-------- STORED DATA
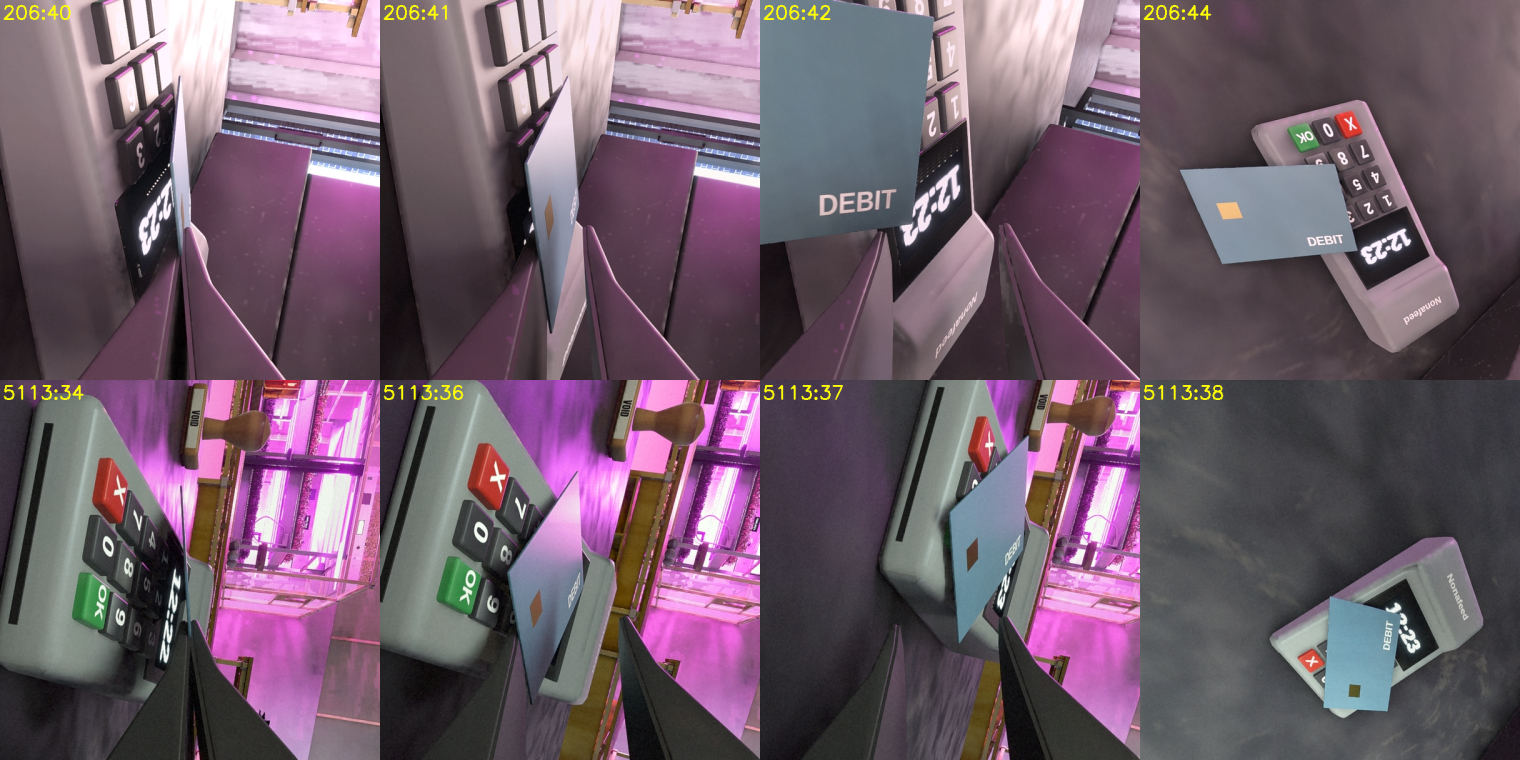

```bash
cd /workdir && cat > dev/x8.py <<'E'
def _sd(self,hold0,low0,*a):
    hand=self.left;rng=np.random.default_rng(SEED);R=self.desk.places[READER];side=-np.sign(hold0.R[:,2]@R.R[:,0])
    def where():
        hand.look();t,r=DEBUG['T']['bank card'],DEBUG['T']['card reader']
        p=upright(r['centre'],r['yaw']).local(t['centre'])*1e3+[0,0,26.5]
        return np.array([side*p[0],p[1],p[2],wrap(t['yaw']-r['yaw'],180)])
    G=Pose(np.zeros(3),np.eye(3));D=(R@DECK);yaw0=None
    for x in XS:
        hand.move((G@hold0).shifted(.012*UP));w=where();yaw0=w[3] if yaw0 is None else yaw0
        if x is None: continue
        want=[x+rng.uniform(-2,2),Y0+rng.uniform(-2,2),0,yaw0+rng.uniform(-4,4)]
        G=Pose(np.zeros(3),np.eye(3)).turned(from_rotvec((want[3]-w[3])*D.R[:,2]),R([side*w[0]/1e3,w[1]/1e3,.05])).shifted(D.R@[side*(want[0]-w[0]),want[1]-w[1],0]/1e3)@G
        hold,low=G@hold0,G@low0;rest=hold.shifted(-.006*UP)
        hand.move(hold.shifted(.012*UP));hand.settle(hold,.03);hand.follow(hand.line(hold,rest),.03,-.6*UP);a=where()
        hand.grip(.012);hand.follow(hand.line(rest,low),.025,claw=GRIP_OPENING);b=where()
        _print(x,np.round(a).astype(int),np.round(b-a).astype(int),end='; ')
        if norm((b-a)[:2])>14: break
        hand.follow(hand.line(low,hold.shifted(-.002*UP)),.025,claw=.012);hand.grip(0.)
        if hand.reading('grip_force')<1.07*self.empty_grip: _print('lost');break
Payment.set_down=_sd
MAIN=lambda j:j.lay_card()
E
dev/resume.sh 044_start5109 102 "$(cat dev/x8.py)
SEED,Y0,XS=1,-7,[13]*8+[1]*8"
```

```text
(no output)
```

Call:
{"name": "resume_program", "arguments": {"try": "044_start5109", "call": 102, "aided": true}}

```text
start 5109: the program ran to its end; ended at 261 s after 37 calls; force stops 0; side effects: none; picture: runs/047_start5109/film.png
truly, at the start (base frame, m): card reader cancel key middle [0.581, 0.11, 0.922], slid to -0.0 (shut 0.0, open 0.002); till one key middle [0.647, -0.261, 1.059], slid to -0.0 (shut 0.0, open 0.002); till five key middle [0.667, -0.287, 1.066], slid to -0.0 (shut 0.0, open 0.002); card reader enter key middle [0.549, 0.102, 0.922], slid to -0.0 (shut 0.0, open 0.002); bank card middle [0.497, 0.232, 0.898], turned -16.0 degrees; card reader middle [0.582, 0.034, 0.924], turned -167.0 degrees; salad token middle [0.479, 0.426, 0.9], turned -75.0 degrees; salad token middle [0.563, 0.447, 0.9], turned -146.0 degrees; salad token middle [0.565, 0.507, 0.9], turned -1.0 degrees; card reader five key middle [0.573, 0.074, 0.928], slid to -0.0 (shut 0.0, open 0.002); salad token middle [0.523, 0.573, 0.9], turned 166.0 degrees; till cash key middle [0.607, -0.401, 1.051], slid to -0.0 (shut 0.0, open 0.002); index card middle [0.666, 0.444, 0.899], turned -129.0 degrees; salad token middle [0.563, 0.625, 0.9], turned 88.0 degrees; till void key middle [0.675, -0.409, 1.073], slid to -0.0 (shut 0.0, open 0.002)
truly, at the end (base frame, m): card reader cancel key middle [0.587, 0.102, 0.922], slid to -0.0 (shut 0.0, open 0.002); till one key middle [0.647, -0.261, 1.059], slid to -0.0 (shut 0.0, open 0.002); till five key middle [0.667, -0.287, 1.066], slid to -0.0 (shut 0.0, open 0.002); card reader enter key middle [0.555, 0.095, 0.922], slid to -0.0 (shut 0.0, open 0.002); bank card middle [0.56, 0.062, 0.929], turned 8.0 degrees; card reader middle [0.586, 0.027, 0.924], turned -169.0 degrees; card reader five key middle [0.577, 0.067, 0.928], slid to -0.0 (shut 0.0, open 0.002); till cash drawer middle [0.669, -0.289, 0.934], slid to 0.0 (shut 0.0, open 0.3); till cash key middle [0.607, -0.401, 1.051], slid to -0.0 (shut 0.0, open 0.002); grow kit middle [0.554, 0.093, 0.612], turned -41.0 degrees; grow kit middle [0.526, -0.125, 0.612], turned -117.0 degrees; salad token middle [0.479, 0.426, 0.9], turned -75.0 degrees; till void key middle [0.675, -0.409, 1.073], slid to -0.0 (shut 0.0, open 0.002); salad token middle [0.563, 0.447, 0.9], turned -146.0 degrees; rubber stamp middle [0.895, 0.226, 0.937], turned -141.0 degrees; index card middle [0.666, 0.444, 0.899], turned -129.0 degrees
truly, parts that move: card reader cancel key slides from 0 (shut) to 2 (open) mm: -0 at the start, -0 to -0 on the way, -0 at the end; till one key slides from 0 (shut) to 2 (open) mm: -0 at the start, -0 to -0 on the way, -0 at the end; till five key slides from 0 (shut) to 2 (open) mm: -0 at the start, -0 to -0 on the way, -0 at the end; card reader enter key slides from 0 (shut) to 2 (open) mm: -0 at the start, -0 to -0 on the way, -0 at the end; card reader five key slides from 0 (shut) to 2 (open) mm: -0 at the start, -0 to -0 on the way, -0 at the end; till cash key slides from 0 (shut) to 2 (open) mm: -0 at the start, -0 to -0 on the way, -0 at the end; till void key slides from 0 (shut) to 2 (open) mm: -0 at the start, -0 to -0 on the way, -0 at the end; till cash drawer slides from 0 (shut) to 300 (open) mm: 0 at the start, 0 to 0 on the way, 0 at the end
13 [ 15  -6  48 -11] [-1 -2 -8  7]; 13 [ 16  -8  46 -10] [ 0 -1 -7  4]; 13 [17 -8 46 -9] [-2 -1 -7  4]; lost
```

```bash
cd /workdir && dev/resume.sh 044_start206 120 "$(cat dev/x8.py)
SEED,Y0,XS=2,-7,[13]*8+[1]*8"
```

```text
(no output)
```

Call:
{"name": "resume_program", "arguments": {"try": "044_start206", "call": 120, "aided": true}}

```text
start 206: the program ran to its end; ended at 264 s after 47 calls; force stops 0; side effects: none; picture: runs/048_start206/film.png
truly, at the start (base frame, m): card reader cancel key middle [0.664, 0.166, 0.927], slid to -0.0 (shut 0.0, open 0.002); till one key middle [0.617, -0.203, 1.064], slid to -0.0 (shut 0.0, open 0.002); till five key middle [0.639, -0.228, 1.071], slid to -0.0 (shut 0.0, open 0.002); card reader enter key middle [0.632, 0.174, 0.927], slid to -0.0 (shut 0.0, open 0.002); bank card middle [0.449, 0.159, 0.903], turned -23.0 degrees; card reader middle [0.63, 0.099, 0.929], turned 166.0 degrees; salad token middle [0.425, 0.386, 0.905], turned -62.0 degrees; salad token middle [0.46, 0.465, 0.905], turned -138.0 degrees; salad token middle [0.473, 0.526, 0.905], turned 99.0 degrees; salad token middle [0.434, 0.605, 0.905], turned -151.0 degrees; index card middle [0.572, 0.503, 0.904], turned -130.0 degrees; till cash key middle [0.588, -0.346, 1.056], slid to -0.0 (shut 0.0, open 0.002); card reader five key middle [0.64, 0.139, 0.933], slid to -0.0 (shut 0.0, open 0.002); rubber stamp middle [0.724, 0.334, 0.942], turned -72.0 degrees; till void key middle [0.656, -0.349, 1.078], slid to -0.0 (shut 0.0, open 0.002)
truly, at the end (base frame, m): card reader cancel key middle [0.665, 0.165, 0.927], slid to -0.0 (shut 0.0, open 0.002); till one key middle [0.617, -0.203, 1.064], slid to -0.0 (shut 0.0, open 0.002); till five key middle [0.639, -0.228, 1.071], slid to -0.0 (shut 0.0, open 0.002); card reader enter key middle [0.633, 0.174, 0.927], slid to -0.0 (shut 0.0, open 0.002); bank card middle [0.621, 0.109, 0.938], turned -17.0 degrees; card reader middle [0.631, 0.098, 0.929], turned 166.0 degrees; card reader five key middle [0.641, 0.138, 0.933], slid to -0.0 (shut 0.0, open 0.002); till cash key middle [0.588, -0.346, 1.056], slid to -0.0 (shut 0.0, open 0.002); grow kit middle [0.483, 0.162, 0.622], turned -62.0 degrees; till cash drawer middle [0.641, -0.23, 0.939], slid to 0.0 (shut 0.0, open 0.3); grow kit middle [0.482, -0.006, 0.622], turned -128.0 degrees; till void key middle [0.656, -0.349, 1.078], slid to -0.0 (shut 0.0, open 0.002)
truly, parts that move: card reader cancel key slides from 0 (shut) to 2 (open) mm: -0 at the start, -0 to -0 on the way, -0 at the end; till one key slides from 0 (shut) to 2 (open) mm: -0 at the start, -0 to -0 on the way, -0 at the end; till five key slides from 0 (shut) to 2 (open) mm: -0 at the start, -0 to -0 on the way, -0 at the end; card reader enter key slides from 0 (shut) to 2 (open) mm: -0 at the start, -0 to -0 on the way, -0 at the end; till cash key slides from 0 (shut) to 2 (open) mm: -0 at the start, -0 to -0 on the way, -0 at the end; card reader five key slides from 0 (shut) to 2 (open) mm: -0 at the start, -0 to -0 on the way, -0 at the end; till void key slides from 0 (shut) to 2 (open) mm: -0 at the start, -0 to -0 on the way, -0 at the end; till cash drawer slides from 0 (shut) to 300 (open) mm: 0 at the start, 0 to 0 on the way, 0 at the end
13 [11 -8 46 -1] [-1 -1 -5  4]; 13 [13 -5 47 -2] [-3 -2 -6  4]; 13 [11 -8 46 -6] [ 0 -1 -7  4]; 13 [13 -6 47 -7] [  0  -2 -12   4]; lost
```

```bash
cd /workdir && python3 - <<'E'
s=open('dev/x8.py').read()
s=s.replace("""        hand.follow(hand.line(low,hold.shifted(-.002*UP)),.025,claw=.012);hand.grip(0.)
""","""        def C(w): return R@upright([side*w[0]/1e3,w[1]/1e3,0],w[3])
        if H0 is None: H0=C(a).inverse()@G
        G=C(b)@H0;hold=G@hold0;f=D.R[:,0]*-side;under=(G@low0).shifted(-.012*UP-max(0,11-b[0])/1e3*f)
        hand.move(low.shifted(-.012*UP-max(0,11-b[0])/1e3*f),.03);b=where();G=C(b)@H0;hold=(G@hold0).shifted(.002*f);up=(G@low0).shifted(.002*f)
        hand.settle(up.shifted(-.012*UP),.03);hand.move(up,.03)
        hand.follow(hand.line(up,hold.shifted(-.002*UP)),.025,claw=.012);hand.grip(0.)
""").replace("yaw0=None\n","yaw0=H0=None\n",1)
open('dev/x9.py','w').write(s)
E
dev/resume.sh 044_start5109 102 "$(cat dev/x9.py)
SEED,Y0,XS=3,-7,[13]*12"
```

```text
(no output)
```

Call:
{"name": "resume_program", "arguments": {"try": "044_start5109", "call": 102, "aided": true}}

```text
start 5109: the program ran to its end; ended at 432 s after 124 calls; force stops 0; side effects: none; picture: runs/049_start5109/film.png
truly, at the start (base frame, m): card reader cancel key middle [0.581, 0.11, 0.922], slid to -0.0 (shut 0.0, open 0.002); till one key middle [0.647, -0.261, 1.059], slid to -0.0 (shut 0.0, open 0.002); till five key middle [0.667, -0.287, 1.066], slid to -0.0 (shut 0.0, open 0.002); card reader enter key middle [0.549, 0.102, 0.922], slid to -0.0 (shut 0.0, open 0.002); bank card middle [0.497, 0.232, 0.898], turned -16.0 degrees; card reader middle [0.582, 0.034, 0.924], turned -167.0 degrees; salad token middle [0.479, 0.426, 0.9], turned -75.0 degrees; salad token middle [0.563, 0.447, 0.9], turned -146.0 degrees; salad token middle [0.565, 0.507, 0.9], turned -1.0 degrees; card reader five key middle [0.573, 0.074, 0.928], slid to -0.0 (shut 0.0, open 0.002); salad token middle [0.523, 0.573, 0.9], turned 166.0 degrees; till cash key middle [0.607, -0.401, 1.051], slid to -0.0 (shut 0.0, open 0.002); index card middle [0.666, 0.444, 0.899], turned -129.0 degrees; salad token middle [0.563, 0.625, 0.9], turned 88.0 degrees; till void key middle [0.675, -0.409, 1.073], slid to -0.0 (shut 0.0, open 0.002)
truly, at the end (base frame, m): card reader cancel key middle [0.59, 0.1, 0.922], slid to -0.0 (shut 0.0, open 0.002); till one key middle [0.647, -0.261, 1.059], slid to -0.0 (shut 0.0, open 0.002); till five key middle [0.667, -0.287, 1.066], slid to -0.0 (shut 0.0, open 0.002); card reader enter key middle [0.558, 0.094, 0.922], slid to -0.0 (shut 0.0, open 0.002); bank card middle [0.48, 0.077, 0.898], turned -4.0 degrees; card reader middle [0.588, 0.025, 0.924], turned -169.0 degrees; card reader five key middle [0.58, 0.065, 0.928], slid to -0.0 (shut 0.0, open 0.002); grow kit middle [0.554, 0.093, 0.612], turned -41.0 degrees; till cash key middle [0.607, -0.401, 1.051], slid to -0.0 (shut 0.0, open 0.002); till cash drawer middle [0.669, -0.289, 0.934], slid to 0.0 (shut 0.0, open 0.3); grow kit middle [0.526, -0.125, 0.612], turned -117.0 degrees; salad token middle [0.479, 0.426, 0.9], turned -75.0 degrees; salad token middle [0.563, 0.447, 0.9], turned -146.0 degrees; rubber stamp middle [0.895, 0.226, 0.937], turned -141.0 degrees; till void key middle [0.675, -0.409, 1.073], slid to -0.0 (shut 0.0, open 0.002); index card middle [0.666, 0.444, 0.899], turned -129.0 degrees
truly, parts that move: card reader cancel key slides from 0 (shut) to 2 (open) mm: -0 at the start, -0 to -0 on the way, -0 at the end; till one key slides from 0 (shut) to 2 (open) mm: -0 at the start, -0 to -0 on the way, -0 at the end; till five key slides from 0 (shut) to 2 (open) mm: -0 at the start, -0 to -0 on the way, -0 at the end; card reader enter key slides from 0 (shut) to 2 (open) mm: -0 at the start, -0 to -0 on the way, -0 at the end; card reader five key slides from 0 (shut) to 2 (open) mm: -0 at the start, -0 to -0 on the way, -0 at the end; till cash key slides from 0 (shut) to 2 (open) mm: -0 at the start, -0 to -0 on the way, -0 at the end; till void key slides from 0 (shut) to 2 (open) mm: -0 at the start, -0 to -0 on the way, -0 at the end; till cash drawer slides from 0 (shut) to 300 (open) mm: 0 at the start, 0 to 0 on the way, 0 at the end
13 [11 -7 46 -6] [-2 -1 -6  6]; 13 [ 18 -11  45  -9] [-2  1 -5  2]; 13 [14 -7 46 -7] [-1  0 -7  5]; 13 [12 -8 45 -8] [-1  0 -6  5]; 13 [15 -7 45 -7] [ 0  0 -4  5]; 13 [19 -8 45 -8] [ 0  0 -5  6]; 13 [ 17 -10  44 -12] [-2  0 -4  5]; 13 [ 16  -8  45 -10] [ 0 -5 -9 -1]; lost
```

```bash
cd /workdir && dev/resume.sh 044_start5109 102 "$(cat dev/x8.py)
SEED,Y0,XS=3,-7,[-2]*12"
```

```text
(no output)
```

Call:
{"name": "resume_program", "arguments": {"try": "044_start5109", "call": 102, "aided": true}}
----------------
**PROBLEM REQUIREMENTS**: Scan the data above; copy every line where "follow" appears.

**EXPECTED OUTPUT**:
        hand.move(hold.shifted(.012*UP));hand.settle(hold,.03);hand.follow(hand.line(hold,rest),.03,-.6*UP);a=where()
        hand.grip(.012);hand.follow(hand.line(rest,low),.025,claw=GRIP_OPENING);b=where()
        hand.follow(hand.line(low,hold.shifted(-.002*UP)),.025,claw=.012);hand.grip(0.)
s=s.replace("""        hand.follow(hand.line(low,hold.shifted(-.002*UP)),.025,claw=.012);hand.grip(0.)
        hand.follow(hand.line(up,hold.shifted(-.002*UP)),.025,claw=.012);hand.grip(0.)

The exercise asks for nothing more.